Sources and Citations


  • 30sleeps.com - Original source of the content in this article, shared with permission.



Article provided by wikiHow, a wiki how-to manual. Please edit this article and find author credits at the original wikiHow article on How to Talk to Strangers. All content on wikiHow can be shared under a Creative Commons license.

3 comments:

Lori Stewart Weidert said...

Talking to strangers is sometimes easy to me, and yet at other times, completely paralyzing, and I won't do it. Taking photos around them, I think, takes even more courage. I really have to be in the right mood.

ambz said...

The easiest and first step to talking to strangers is to SMILE and smile like you mean it.

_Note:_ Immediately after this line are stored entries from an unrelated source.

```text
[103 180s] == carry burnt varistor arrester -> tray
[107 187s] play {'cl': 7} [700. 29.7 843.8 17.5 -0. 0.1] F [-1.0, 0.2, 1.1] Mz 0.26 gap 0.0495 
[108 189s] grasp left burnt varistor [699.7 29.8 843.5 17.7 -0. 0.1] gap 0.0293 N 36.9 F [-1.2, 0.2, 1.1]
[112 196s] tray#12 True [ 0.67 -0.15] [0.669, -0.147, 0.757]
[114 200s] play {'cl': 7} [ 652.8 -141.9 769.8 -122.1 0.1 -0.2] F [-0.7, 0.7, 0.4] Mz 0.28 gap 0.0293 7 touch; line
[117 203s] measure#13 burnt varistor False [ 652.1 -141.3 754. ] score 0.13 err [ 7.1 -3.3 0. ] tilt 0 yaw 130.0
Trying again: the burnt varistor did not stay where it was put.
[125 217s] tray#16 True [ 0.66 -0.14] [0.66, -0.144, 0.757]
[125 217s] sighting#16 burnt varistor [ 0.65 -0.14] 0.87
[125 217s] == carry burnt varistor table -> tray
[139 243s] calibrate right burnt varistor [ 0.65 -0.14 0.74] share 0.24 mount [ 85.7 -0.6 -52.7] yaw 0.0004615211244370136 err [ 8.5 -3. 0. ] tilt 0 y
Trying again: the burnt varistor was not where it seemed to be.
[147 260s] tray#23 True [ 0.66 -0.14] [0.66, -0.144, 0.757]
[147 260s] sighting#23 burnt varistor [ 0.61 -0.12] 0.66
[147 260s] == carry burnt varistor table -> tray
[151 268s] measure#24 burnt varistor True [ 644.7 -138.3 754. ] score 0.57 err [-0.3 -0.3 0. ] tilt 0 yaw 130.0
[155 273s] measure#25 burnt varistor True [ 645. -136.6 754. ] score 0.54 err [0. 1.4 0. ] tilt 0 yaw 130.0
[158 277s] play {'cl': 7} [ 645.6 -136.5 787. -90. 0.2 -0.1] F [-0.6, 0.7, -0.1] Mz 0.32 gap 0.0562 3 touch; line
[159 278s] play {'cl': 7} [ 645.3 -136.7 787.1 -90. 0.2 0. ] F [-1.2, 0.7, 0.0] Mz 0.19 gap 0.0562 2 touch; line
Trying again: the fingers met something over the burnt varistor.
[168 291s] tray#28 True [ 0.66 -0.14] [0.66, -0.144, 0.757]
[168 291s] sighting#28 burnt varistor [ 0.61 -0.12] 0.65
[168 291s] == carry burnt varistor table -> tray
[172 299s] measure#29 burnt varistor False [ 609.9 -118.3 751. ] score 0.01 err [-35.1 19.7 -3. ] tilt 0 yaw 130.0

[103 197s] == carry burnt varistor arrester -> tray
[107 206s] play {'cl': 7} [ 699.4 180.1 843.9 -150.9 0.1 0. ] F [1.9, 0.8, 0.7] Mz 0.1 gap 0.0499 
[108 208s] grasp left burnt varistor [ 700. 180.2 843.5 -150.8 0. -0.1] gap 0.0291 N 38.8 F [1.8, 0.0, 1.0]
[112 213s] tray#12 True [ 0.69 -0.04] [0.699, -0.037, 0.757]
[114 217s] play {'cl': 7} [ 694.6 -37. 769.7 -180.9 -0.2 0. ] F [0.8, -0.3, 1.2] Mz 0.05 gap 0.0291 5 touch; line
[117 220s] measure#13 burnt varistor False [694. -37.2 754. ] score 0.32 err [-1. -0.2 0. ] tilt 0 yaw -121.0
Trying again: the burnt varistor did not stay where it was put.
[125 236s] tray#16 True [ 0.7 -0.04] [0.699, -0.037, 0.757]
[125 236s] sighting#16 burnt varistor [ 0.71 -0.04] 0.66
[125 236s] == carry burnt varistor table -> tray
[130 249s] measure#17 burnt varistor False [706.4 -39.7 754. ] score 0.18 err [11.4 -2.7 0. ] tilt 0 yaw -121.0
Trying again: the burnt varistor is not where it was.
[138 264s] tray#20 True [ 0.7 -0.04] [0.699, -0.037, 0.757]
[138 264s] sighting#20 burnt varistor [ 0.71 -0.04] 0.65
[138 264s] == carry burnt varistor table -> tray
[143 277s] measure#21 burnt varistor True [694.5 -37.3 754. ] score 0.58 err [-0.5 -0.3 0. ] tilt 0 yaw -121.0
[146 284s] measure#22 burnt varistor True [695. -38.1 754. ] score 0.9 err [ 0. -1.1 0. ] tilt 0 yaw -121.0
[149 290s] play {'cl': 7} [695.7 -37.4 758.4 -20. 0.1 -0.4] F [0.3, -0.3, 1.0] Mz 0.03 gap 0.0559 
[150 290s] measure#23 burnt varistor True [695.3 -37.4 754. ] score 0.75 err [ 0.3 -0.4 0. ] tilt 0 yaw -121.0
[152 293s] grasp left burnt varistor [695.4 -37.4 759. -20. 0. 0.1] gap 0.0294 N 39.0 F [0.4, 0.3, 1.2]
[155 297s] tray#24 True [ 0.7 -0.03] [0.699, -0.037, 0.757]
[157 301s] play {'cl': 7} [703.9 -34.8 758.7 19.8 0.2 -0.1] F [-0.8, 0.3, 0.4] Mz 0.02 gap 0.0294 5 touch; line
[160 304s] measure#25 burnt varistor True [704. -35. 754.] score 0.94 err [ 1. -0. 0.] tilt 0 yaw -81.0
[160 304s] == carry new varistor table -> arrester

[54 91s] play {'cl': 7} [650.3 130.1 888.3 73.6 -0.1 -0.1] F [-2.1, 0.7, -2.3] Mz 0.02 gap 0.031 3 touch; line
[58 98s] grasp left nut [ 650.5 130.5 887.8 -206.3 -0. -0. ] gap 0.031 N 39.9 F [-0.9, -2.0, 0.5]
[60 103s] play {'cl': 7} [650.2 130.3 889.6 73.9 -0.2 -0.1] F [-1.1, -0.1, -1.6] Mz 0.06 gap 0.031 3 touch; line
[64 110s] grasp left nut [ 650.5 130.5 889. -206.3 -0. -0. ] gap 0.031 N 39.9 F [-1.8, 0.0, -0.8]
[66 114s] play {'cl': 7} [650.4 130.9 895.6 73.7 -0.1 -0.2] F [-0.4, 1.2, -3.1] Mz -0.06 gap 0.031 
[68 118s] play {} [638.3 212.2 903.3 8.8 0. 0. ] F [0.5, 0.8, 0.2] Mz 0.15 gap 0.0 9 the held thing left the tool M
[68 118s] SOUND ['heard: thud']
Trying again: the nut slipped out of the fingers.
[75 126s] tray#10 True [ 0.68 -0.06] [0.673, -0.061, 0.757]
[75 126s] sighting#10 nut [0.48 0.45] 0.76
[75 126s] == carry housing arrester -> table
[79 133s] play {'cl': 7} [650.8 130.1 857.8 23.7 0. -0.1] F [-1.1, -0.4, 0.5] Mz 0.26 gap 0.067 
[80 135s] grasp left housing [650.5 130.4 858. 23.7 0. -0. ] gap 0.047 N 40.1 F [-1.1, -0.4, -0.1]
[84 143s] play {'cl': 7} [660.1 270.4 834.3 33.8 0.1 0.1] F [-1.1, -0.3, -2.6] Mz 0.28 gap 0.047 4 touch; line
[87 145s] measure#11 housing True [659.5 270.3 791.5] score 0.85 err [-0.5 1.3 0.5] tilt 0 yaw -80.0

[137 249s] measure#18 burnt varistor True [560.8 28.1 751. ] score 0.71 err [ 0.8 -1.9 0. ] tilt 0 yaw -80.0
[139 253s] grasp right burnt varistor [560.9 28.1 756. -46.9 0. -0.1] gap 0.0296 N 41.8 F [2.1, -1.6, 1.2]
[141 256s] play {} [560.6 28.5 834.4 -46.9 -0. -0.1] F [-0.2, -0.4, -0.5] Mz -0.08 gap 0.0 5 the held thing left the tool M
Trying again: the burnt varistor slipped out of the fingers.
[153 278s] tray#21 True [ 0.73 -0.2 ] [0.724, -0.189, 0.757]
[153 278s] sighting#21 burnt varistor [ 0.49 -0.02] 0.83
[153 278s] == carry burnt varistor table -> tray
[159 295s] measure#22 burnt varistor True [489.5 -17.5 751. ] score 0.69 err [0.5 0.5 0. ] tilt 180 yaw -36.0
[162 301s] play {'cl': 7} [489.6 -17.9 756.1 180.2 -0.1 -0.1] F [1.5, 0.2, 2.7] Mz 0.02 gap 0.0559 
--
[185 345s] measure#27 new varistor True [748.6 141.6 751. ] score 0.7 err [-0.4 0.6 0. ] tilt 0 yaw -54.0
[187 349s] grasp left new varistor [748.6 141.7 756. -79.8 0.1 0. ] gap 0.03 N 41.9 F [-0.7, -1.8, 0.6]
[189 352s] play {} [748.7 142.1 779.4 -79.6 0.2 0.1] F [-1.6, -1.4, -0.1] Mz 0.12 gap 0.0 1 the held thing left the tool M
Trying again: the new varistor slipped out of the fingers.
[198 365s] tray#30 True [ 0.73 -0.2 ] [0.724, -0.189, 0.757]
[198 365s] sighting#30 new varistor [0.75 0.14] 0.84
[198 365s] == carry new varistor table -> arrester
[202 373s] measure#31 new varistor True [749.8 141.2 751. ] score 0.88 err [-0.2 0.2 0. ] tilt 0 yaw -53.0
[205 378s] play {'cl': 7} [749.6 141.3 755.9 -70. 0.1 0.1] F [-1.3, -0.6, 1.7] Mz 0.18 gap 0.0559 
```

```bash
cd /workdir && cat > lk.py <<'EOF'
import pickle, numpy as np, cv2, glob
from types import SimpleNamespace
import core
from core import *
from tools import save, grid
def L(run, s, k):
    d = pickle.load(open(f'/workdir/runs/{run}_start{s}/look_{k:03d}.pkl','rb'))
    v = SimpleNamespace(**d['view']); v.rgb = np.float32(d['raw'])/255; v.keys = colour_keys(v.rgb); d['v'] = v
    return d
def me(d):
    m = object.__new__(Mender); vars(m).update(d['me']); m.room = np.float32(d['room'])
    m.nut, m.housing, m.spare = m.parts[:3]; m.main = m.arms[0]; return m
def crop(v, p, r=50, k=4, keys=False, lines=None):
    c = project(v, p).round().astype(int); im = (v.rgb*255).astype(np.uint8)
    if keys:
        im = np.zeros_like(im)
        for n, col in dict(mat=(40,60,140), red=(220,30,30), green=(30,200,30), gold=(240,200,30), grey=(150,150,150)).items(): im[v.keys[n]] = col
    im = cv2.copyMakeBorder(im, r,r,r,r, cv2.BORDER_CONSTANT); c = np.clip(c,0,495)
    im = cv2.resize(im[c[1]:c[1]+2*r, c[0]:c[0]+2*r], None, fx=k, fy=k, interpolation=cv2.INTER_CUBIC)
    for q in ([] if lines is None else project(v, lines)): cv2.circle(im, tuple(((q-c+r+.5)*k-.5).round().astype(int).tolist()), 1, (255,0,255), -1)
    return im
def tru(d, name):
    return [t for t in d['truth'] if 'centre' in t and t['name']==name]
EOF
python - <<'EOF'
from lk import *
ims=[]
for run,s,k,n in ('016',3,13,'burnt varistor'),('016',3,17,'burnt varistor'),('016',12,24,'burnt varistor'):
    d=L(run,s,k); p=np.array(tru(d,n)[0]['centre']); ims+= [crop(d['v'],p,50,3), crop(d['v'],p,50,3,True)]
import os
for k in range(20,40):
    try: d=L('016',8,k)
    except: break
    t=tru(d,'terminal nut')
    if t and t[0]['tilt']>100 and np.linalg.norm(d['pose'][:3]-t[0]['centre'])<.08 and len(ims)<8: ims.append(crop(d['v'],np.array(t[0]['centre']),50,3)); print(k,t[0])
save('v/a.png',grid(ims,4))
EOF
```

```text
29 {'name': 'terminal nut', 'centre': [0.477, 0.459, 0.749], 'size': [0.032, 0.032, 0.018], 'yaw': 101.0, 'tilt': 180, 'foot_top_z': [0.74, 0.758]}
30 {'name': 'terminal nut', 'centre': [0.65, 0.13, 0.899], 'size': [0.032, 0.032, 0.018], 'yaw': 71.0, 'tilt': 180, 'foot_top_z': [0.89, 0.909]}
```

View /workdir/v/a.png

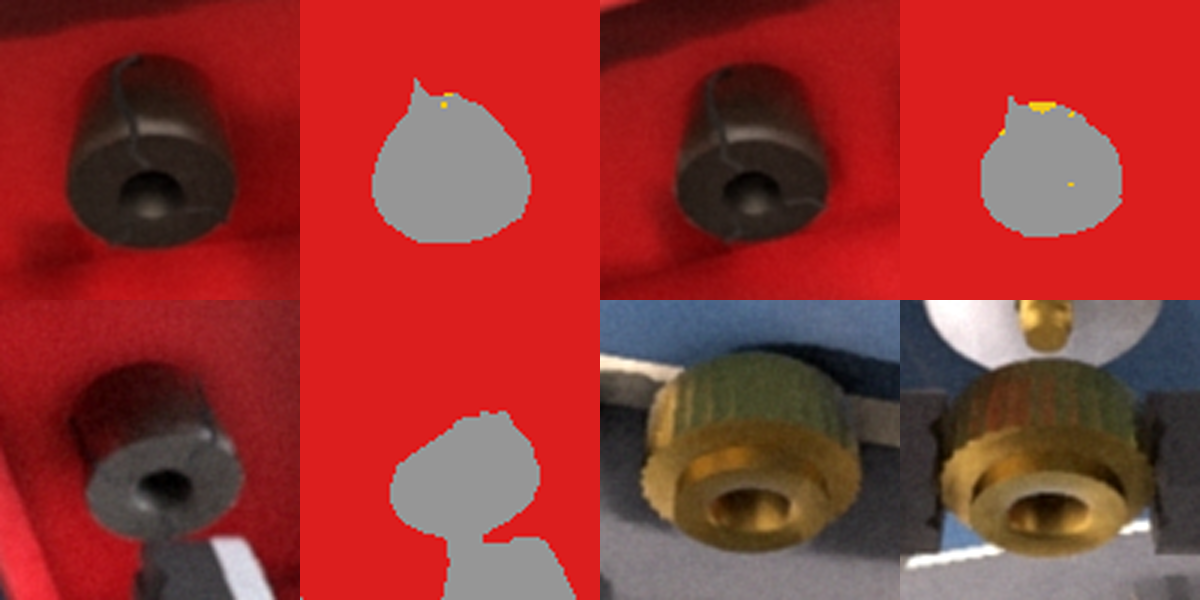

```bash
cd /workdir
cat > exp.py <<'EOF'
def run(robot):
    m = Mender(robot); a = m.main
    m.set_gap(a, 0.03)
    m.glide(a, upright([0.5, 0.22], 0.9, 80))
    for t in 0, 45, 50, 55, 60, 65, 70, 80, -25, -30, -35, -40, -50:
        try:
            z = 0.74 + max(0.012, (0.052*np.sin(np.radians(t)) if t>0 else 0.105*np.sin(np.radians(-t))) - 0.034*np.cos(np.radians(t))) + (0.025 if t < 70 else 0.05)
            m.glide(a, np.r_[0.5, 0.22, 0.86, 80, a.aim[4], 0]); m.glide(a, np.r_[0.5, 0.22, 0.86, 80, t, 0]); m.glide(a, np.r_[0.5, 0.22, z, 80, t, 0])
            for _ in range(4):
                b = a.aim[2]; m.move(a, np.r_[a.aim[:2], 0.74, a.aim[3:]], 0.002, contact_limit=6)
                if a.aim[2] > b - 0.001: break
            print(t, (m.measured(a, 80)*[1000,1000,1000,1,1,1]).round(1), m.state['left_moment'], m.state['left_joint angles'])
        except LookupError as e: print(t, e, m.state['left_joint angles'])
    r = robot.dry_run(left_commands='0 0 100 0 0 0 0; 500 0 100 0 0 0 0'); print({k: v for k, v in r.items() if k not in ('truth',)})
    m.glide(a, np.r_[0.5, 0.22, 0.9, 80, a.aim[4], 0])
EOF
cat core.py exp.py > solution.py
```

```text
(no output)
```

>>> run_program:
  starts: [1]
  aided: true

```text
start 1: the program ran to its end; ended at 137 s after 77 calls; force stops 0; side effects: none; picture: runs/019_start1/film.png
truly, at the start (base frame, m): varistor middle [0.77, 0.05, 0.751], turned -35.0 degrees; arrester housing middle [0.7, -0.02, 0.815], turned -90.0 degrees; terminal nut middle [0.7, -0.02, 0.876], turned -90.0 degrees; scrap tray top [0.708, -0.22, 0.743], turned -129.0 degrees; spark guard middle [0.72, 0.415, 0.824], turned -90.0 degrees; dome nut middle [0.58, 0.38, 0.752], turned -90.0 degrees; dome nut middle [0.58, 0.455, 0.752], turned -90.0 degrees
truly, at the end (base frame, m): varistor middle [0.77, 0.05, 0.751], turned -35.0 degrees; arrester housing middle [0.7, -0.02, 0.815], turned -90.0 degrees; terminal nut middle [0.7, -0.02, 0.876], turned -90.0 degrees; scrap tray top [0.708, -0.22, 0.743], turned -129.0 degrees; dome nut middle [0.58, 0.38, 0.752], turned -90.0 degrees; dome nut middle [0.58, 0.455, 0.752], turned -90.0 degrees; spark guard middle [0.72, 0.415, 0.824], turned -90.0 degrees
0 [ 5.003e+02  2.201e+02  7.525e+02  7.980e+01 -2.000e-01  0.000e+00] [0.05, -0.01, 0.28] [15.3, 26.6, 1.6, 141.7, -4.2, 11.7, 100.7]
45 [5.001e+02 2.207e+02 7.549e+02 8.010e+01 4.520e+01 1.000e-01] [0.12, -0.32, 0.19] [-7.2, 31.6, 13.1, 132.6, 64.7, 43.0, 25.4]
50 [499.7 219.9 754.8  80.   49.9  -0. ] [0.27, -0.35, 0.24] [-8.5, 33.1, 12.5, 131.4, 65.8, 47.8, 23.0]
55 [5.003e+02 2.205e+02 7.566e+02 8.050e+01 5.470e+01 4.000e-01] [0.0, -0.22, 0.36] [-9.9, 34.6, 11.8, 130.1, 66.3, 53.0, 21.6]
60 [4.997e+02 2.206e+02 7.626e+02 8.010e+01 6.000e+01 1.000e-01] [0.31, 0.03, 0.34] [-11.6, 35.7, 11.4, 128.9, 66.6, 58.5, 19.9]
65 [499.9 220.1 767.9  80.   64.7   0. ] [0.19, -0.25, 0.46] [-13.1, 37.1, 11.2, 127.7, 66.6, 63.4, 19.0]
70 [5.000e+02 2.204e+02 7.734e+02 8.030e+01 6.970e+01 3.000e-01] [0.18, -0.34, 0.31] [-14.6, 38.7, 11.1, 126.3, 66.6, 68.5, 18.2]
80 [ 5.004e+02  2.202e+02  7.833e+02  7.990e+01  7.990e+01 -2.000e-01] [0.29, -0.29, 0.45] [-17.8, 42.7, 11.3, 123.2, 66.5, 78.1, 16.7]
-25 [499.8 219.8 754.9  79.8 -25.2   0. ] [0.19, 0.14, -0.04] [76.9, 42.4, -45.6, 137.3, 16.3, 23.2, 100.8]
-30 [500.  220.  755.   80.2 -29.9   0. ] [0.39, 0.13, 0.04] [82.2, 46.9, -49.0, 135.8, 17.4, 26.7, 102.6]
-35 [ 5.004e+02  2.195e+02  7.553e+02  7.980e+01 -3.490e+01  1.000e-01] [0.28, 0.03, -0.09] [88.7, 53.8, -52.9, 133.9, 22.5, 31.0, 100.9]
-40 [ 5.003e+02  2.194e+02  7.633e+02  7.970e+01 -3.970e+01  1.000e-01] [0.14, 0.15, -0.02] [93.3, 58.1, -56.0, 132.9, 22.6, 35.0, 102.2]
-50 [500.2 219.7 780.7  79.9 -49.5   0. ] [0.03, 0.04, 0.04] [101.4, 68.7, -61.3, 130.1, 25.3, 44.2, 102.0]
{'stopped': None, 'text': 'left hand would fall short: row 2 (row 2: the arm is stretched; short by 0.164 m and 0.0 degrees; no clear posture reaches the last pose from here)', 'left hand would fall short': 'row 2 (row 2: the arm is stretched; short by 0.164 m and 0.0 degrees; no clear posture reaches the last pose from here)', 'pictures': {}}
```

I can pretty much talk to anyone for a few minutes and usually all it takes is to smile at them like you are truly happy to see them. Once they see a friendly face, they often say hello and off the conversation goes.

Trueself said...

GNG - At first I was going to agree that it is sometimes easy for me too, but that isn't really true. Sometimes I talk to strangers, but it tends to be nervous rambling that goes on and on to fill dead space. However, mostly I just fall back and stay quiet.

Ambz - You're right. I should smile more. Interesting to me though that it isn't my natural response to smile at people. Part of me feels that extending a smile opens me up too much, makes me too approachable. Then I complain that nobody approaches me. Hmm. . . food for thought (or therapy).